Messieurs les avocats de la défense des droits de l’animal, vous vous trompez de cause, d’accusé, et de procès. Comment dénoncer l’existence des corridas, et accepter celle des abattoirs ? Votre quête a perdu tout sens, elle repose sur un point de vue intellectuel qui ignore la trivialité de votre propre existence. Tel un dictateur qui sait qu’il ne pourra convaincre la majorité, et impose sa vision du monde par la force. S’il était en votre pouvoir d’imposer le végétarisme au monde entier, vous le feriez sans doute, ignorant que vous signeriez ainsi la disparition de toutes les espèces animales que l’homme consomme.Pour que les taureaux de combat vivent, il faut tuer des taureaux de combat dans les arènes. Ainsi va la logique du monde. La mort des quelques centaines de taureaux courageux choisis pour affronter les toréadors, assure la survie de milliers d’autre, élevés sur les terres et sous le soleil de l’Andalousie, et d’ailleurs. N’en déplaise aux militants de la cause animale, l’homme d’aujourd’hui est garant de la survie des animaux. La nature ne peut plus se suffire à elle même, et ignorer le monde dans lequel elle vit. L’adaptation à l’environnement a depuis toujours fait évoluer les espèces. L’homme a toujours été un prédateur, et il l’est toujours. Il y a de nombreuses façons de tuer les animaux.

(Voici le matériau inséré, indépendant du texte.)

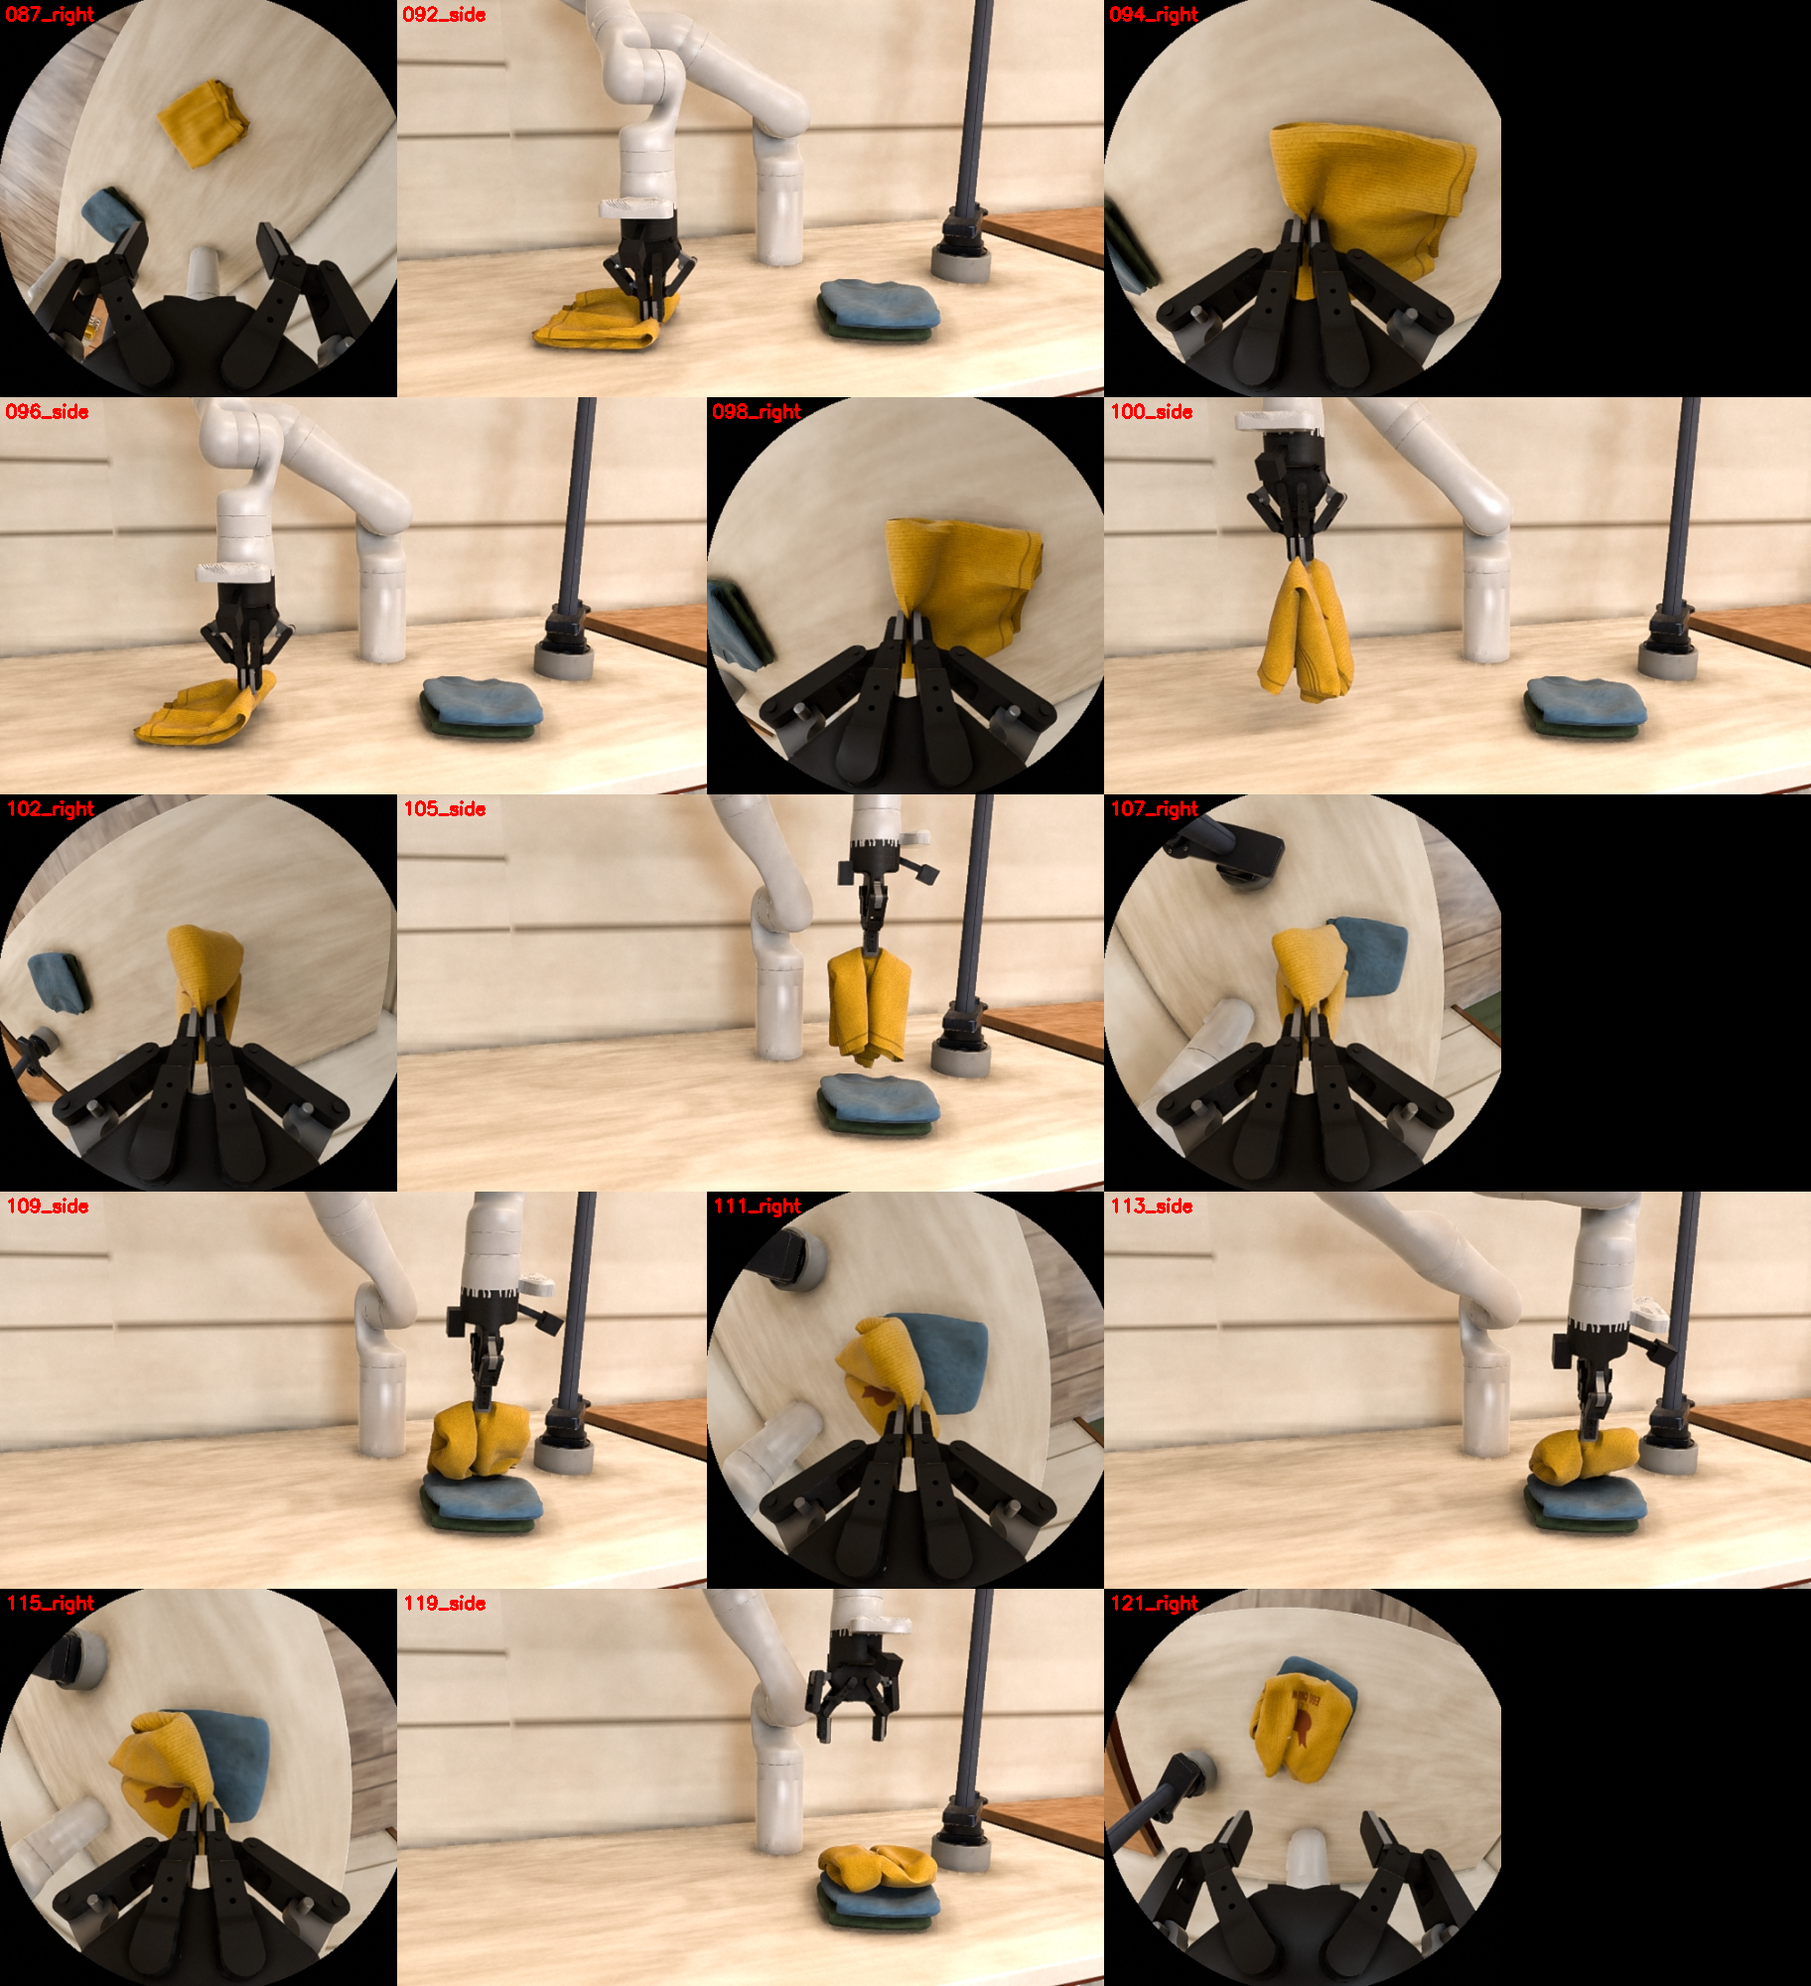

Dans un abattoir, dans  un arène, dans la forêt… et dans les tribunaux ! Car finalement, les plus grands assassins d’animaux ne seraient-ils pas ceux qui veulent empêcher qu’on les tue ? Certains refusent de voir la partie de l’homme qui le pousse à chasser, à combattre et à tuer, et prétendent que notre cerveau reptilien, siège de nos émotions primitives, n’a pas le droit de s’exprimer, alors qu’il conditionne notre survie.

Cerveau

Souhaitons que ce monde de traditions trouve sa place dans nos sociétés en pleine évolution, à l’image de notre indispensable cerveau reptilien qui coexiste avec le cerveau limbique et le cortex. Le combat de l’homme contre l’animal, est vieux comme l’humanité. Au même titre que le combat entre animaux dans la chaine alimentaire. Ce combat donne un sens à la vie des animaux dans leur environnement. L’homme, en tant qu‘animal, n’échappe pas aux lois qui régissent ce règne, malgré ses capacités intellectuelles et émotionnelles. Empêchez le d’exprimer son animalité de prédateur, et vous en ferez un psychopathe qui s’en prendra à ses congénères à la place. Si l’on désire voir l’animal par sa nature, il faut, également accepter de regarder l’homme sous ce coté là.

 

Sur le sable de l’arène, ce sont donné rendez vous la nature et la civilisation, la trivialité et le raffinement, le passé et l’avenir.

La mort du taureau est finalement un hymne à la vie dans toutes ses contradictions.